I wonder what it is that switches us on as opposed to shutting us down. I am surely not alone in this feeling that a large portion of our mental faculties are somehow put out of action or beyond our reach by circumstances. Sometimes, a period of comfortable but numbing low-stimulus leaves  me an intellectual and spiritual zombie. Other times, some small thing sparks a train of thought, seemingly from nowhere,  and the mind lights up like a country with heavily populated cities photographed at night from space.

This is not just me, is it?

So, how can we prevent the former and encourage the latter? I really don't know: It seems that the stimuli which fire up the brain can be so very unexpected in nature and yet difficult to identify that making them available adequately to keep ourselves recognisable as the people we enjoy being is a real challenge.

But it must be done as I really hate being that other dullard and it feels a waste of time being such rudimentary versions of ourselves when we know so much more is possible.

Ooh! I feel a bit more like my usual self again. Writing this must have helped!

5 comments:

Librarian said...

Writing usually does help, I find. As does reading, in my case at least. Coming across a finely ciselled and elegantly draped sentence in a book makes my mind make a tiny exclamation mark, and sometimes I manage to remember the sentence long enough to use it (or part of it) myself.
And like you said, sometimes it's an outside detail we never expected to spark that process in our minds and yet it does exactly that. A long time ago, I wrote about an instant that was such a spark for me; it is here if you are interested.

Very important for me is the balance between interacting with people (sometimes with many people, as when I am attending some event or other) and being on my own.
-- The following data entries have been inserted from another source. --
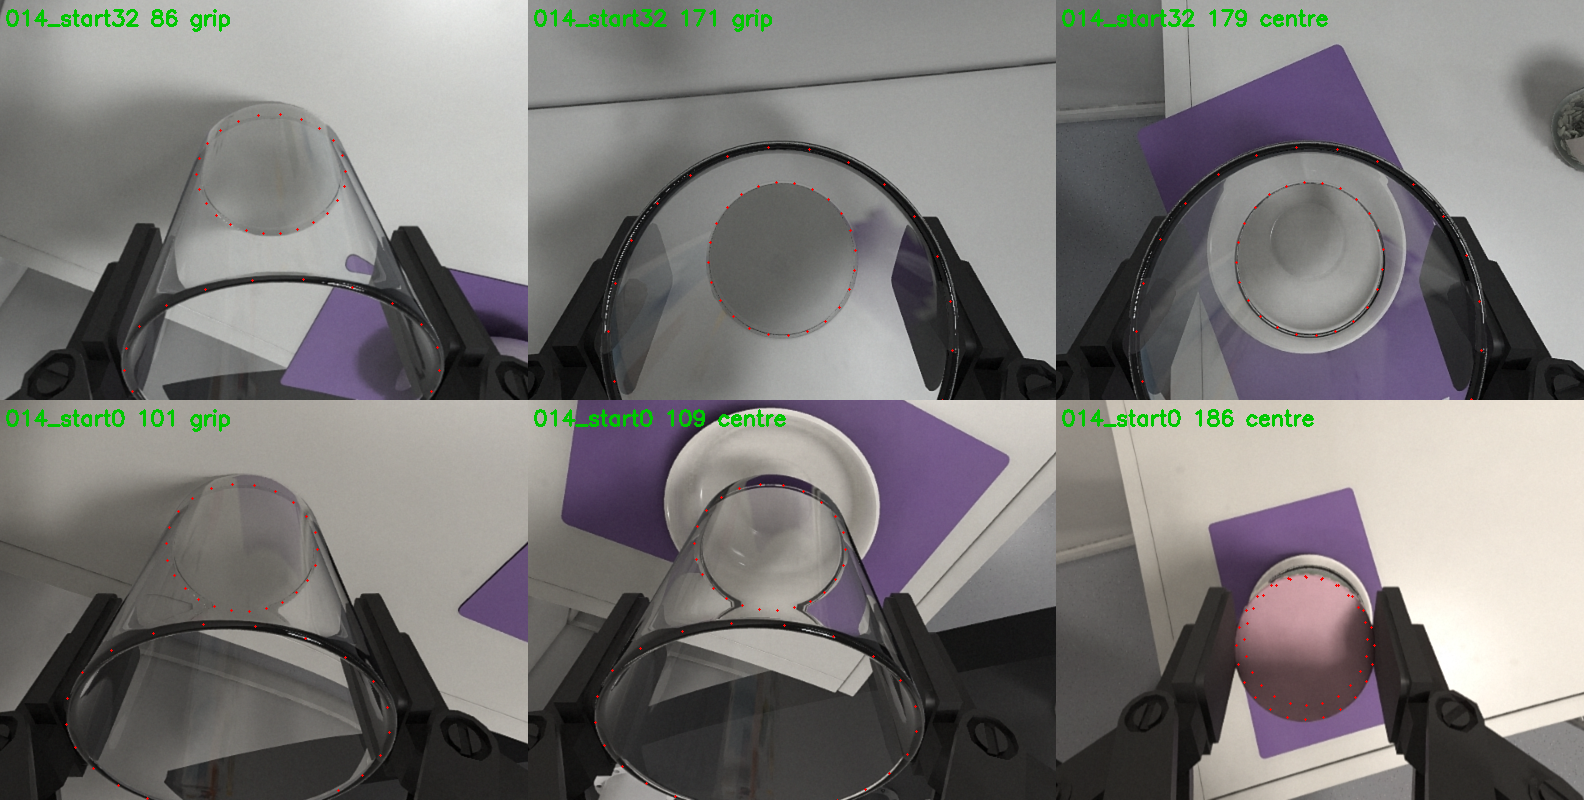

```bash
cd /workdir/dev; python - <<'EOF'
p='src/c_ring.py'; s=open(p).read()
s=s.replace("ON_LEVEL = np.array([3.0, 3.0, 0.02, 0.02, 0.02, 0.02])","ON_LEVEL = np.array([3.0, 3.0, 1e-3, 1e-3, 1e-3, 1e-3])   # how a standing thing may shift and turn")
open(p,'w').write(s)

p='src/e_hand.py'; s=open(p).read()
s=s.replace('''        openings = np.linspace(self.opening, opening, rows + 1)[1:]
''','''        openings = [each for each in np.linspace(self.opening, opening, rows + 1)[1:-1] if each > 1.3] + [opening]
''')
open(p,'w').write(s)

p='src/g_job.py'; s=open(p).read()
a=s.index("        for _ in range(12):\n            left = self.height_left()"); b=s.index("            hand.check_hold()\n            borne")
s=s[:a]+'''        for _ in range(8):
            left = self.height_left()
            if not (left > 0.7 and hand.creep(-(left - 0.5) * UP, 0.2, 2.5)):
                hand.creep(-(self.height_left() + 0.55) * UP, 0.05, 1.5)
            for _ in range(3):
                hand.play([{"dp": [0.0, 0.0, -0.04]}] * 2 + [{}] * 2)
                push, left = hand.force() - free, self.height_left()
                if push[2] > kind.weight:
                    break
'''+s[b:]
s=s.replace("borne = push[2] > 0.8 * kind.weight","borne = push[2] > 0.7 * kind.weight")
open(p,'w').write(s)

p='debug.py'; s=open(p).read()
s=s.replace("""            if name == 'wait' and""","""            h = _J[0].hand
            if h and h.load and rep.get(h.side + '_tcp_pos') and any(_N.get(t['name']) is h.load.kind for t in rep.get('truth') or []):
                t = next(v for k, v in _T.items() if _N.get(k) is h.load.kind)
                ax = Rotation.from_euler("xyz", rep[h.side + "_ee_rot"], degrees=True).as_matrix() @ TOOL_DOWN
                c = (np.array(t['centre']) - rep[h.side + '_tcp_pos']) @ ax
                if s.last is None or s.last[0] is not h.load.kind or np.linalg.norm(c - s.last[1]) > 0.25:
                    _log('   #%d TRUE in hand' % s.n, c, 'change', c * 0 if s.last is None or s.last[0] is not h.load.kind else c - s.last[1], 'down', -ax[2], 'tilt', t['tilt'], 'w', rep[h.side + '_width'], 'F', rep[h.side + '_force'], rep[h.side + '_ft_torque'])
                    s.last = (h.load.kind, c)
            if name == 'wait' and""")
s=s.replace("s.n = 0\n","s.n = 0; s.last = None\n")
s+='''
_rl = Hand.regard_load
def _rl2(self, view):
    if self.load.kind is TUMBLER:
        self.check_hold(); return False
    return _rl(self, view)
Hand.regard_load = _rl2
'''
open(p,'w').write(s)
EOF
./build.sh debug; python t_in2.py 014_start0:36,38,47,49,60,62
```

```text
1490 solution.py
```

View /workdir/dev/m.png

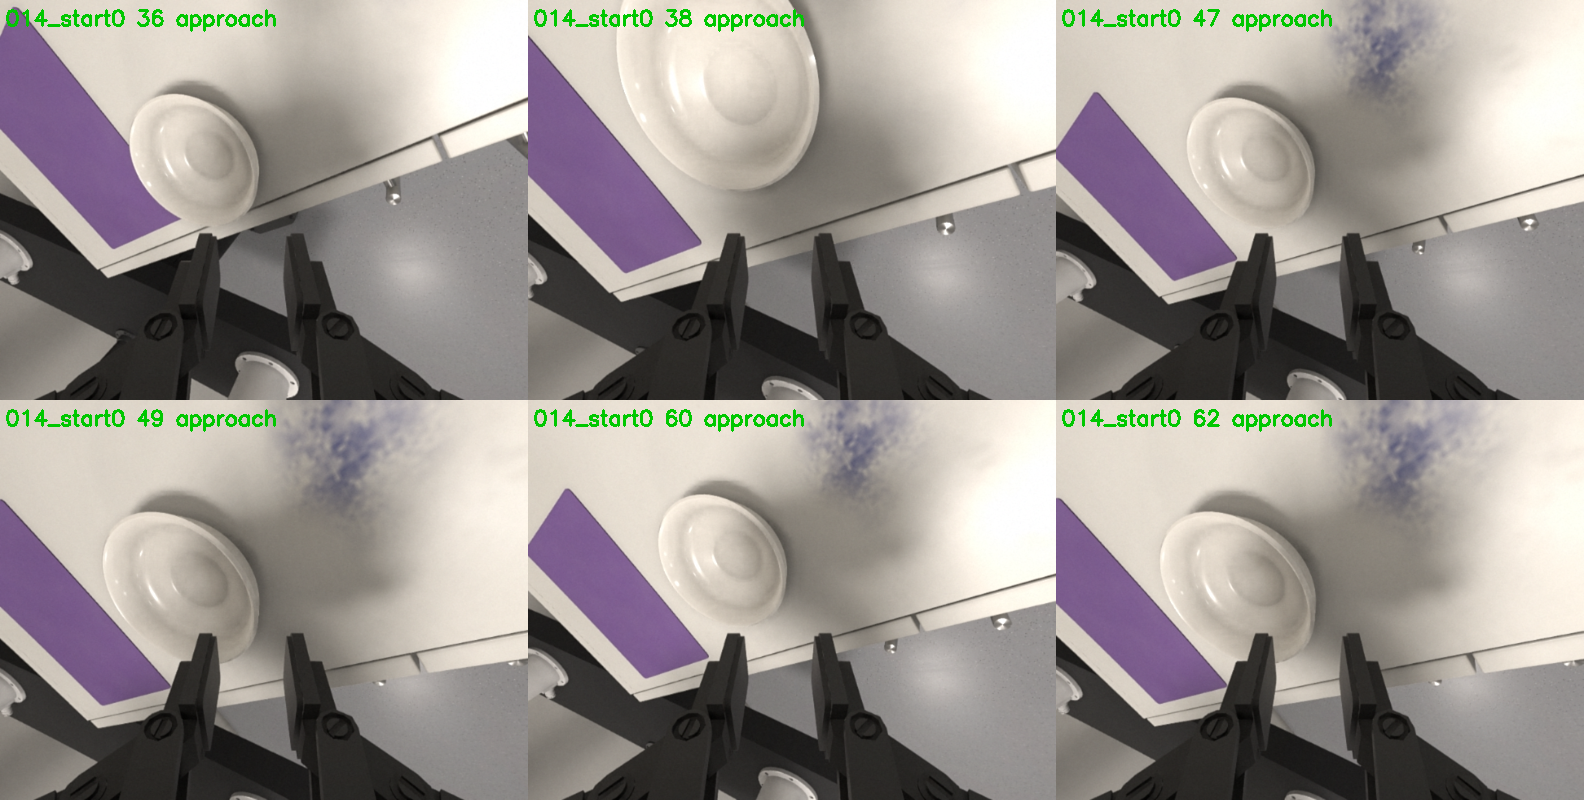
I need both. The interacting gives me inspiration, the alone time gives me the chance to follow up on it, and surprisingly enough, I do find inspiration within myself every now and then.
I like your comparison with rooms that are shut and then reopened again. It is a very good example, and I am glad to know that your rooms are well lit, heated and aired again.

Kay G. said...

Glad you are feeling better. You should realize that when you have an illness, it takes a long while for the body to completely recover. Be kind to yourself!
And I have been curious all my life about anything and everything! It puts people off sometimes but it is helpful in writing a blog!

Perlnumquist said...

Thank you both for your comments. Yes, I suppose I should remember that mind and body are effectively the same thing and being physically might affect my mental capacities. I suppose I of all people should already realise this.
What concerned me was that my curiosity, usually a constant and faithful companion, was notably absent. And I missed it. But apart from everyone frowning at me and saying "You look pale!" I mostly feel ok. I just want to make sure I don't descent to that wretched dull state again.

Friko said...

I’m glad that the light is back on. Mine was out too, but that’s just being ill and unable to rise to any kind of activity. Once energy level rise, so does everything else. Or so I tell myself.

I have a huge problem: inertia.
Once I’m becalmed I stay becalmed for a long time.

Let’s hope the new year brings a bit more zest.

Perlnumquist said...

Well, I think perhaps we have to be a bit more active that hoping the new year provides us with stuff we can turn into energy. I can't speak for the universality of this but, personally, I have to have exposure to interesting people and situations, even via this very medium I am using now, if my brain is to wake up and emit the sparks that ignite ideas and creativity. This is perhaps the realisation of this Christmas brea, I agree though: The dampening effects of illness perhaps need factoring in in this case.